Ratings linked with policy
RELIEF was palpable across South Africa when Moody’s announced it was maintaining the country’s credit rating at investment grade. Reactions of social media in particular have taken this to mean an indifference to the government’s more contentious plans, notably introducing a regime of expropriation without compensation.
One Twitter user’s comment was typical: “Moody’s doesn’t seem concerned about EWC. (It) is not listed as a risk. They acknowledge that it’s long-standing ANC policy.”
This would be a misreading. Ratings agencies conduct regular reviews; Moody’s’ last review was in November. It tries to factor in a range of variables and developments – short and long-term – germane to countries’ credit worthiness.
Moody’s has made it clear that it views South Africa’s change in leadership as a positive development, setting the country on a growth trajectory, and evidence of a strategy to deal with the country’s fiscal challenges. At present, Expropriation without Compensation has not been confirmed as policy – as such it doesn’t feature prominently in the current review.

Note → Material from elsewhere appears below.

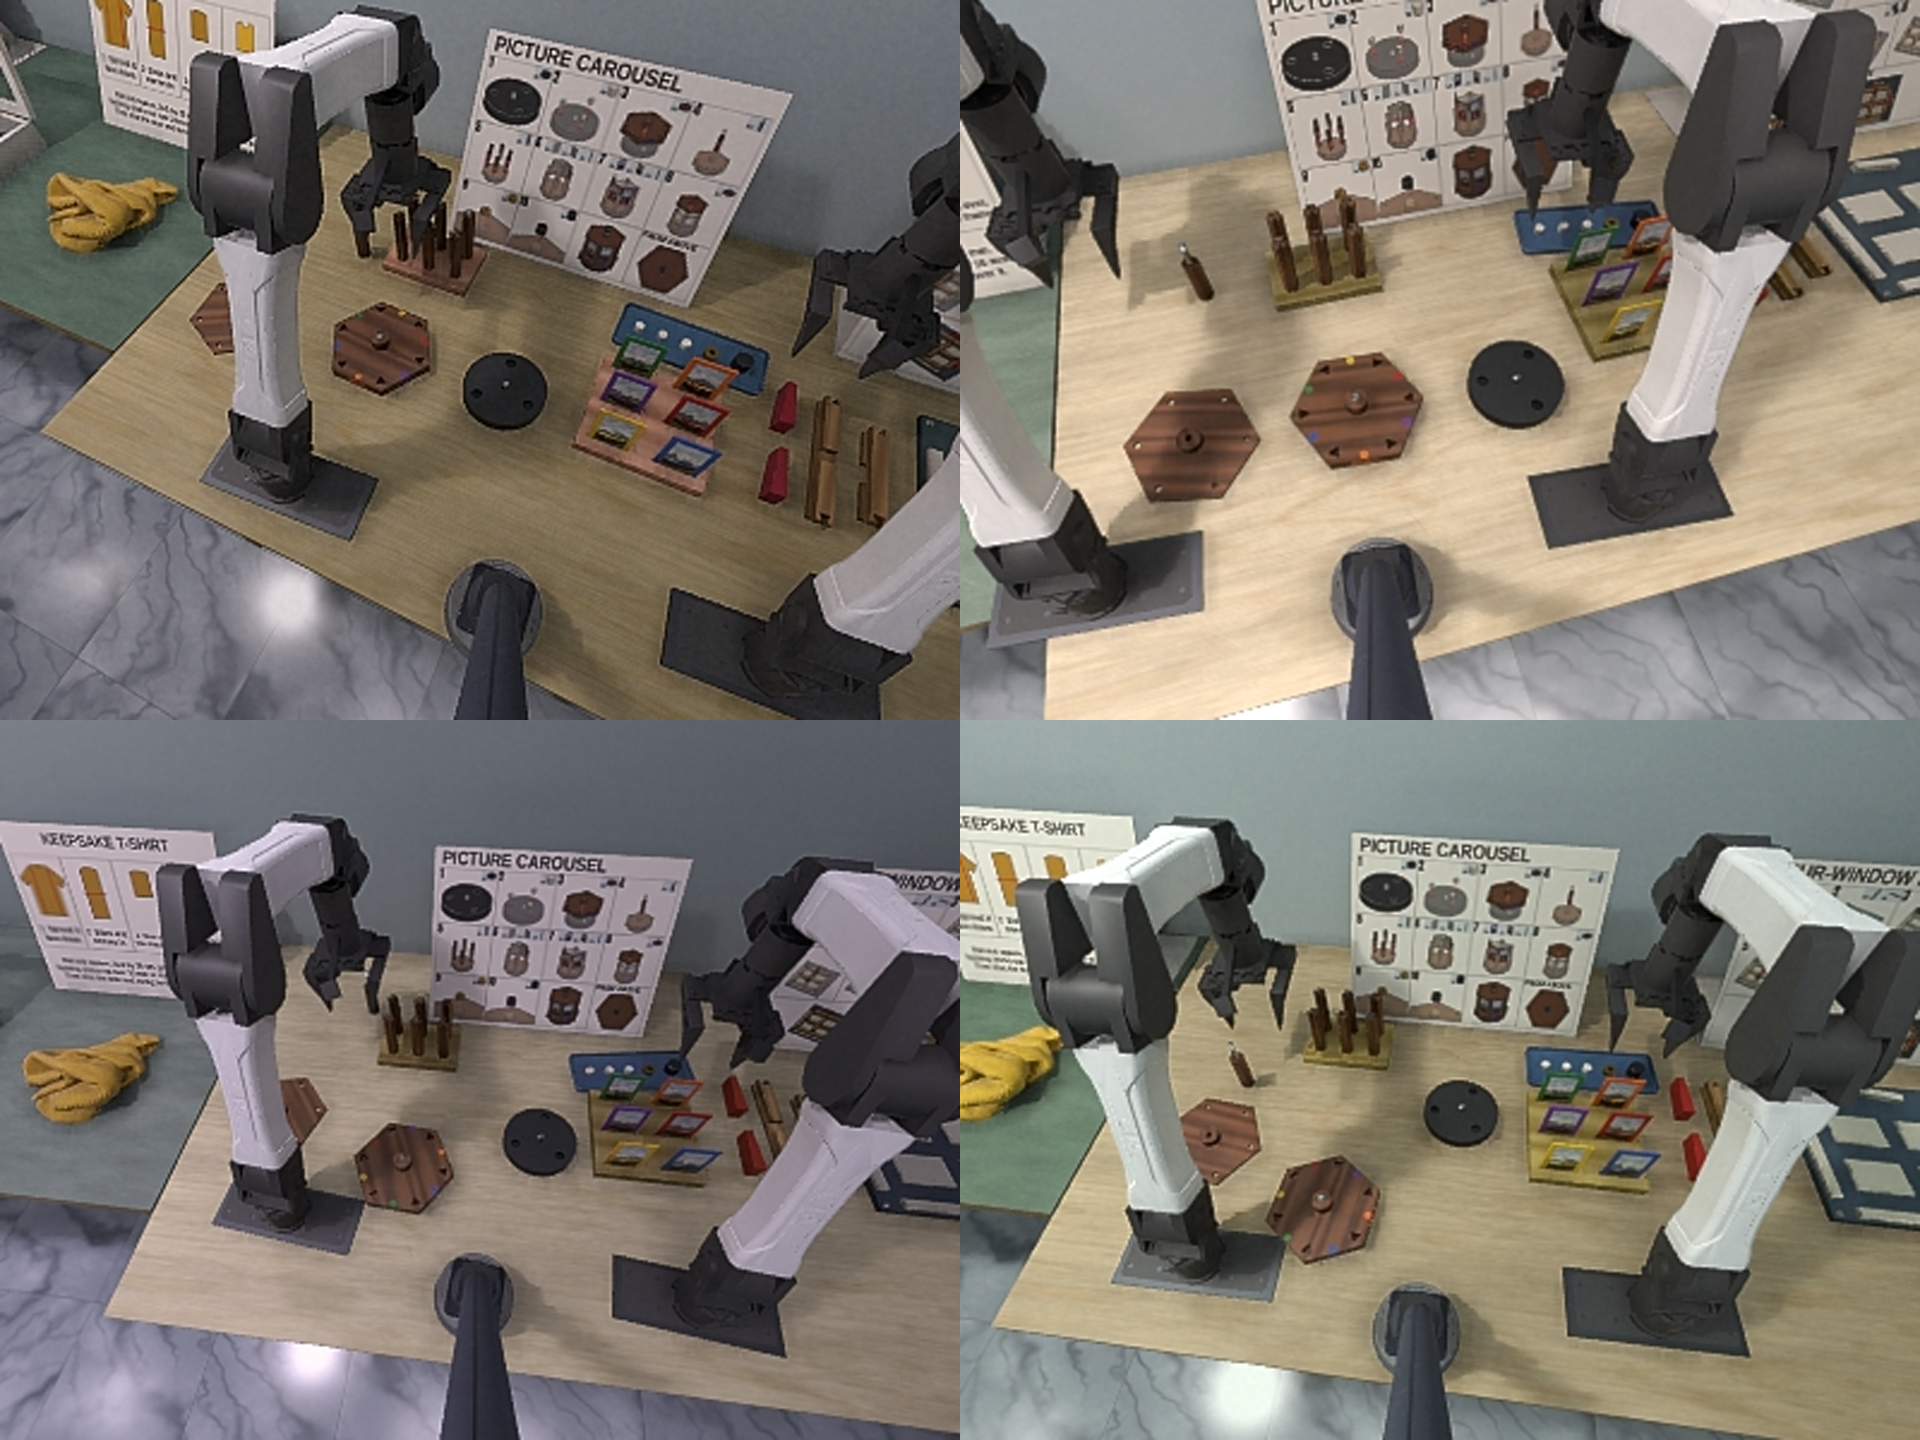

However, Moody’s notes clearly that challenges remain. Among these, it explicitly lists Expropriation without Compensation and the Mining Charter: “How the government acts will provide important insights into how it plans to balance nearer-term economic objectives (to sustain confidence and promote investment) against longer-term social and economic objectives (to address unemployment, inequality and poverty).”
Policy trajectory could alter its assessment of South Africa, Moody’s says. It is highly unlikely that growth – and investment–destroying land grabs wouldn’t have deleterious consequences. If good sense prevails, we won’t have to face it.